Long non coding RNAs become more popular every day. The central dogma of molecular biology has it that biological information flows from DNA to RNA to proteins. However, encoding proteins does not seem to be the main worry of mammalian genomes. One of the lessons learned from the work of large consortia such as ENCODE and FANTOM is that most of the transcripts are not meant to produce proteins. The first blow to the central dogma was given as early as 2005, but the interest in this apparently wasteful transcription spiked only recently. There are about as many lncRNAs as protein-coding genes, the question is what do they do?

Torrent

Staring at my results, I wondered how there could possibly be a buzz around the term “torrent”. Looking at the context of the hits clarified what this is about. Ion Torrent is a new ion semi-conductor sequencing technology still in testing phase. The promotional video below explains the principle and the advantage over the current standards.

Dabrafenib and Ibrutinib

Some people did their homework in cancer research and others are talking about it. Two anti-cancer drugs were recently approved by the FDA. Dabrafenib is a small molecule inhibitor of the kinase BRAF, which is frequently mutated in melanoma. Inhibiting BRAF blocks the MAP-kinase pathway and causes cancer cell death. Dabrafenib seems to be have less adverse effects than the similar inhibitor Vemurafenib.

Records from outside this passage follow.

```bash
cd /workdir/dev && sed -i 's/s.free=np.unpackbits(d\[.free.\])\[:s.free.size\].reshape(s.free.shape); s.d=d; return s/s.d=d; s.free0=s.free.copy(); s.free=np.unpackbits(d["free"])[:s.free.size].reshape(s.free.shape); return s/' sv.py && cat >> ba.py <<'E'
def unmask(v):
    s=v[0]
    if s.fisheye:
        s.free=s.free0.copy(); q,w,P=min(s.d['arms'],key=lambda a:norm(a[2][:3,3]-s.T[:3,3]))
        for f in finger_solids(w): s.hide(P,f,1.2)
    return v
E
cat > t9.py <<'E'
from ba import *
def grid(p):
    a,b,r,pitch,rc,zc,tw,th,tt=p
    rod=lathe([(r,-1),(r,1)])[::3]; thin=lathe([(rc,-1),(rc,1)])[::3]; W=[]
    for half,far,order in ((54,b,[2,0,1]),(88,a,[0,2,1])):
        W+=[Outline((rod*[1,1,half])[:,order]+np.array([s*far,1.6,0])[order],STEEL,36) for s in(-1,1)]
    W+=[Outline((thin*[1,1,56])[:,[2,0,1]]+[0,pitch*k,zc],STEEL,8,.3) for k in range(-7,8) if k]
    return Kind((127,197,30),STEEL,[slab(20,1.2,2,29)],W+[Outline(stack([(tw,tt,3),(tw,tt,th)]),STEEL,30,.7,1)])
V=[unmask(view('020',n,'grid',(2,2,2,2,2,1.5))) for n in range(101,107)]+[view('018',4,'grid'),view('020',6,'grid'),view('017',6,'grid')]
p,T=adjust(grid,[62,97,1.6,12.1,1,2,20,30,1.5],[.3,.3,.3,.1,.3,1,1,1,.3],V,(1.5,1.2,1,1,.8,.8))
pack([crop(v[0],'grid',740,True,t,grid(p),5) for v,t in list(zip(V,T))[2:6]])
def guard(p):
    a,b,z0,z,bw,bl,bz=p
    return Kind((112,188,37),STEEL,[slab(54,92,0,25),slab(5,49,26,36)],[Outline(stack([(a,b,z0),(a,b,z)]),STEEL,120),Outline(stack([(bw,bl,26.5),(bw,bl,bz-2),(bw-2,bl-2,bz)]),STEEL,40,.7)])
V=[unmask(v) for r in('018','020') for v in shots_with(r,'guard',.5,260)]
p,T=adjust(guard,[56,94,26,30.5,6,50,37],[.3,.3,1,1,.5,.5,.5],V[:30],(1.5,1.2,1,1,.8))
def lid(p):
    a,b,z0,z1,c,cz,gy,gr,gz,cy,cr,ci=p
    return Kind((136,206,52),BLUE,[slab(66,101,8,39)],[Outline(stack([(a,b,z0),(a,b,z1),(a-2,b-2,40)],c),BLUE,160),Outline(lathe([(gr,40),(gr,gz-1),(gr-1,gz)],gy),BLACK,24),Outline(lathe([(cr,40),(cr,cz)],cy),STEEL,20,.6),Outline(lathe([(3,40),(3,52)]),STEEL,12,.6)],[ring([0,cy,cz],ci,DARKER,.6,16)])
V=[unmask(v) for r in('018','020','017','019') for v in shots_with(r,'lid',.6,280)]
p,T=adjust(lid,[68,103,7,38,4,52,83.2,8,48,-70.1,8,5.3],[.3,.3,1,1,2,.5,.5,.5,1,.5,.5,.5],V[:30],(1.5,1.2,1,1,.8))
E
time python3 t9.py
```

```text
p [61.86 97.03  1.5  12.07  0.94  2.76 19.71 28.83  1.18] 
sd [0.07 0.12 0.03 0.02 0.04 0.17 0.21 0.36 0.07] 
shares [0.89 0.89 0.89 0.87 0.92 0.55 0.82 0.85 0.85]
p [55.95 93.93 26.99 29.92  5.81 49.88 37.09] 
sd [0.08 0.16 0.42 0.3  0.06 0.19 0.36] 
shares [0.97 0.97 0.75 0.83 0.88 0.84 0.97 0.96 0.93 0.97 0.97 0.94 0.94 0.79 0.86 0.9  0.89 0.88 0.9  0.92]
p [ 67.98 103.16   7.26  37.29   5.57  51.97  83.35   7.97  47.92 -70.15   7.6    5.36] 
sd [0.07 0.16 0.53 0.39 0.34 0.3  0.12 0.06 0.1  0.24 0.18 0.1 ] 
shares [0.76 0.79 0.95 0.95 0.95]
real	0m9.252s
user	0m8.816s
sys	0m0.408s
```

Ibrutinib is an inhibitor of Bruton’s tyrosine kinase used for treatment of lymphoma and leukemia. Bruton’s tyrosine kinase regulates cell proliferation and survival of B cells, which is why it was chosen as a target for the development of small molecule inhibitors. Yet the mode of action of Ibrutinib is not fully understood.

CISCOM

The weirdest buzz on PubMed is definitely around the term “CISCOM”, which is the medical literature database of the Research Council for Complementary Medicine. The database is available since 1995, but the CISCOM frenzy starts only in Februrary 2014. All the articles are meta-analyses published by Chinese groups that bear no apparent relationship with each other... and yet the papers are disturbingly similar. Below is a side-by-side comparison of Diagnostic accuracy of contrast-enhanced ultrasound for renal cell carcinoma: a meta-analysis (left) and Role of p16 gene promoter methylation in gastric carcinogenesis: a meta-analysis (right). The papers are published by teams working in different cities.

Arguably, meta-analyses follow a strict template and such coincidence of graphical style can happen. But how to explain the equally disturbing coincidence of the text? I reproduce below a passage from the first paper.

Firstly, our results had lacked sufficient statistical power to assess the accuracy of CEUS due to relatively small sample size and low-quality included studies.

And here is a passage from the second paper, taken at the exact same location of the text (second sentence of the second-last paragraph).

Firstly, our results had lacked sufficient statistical power to assess the exact roles of p16 promoter methylation in gastric carcinogenesis due to relatively small sample size.

Something strange is definitely happening with the CISCOM copycats, and this is the story that I will tell in more detail in a future post.

Epilogue

These are cute examples of how much information lies in analyses from the digital literature. However, the process is far from fully automated discovery. I had to validate the hits manually, and for many of them I still do not have a good understanding of the topic they refer to, i.e. what the buzz is actually about. Computers will detect the trend, but the meaning... that’s another story.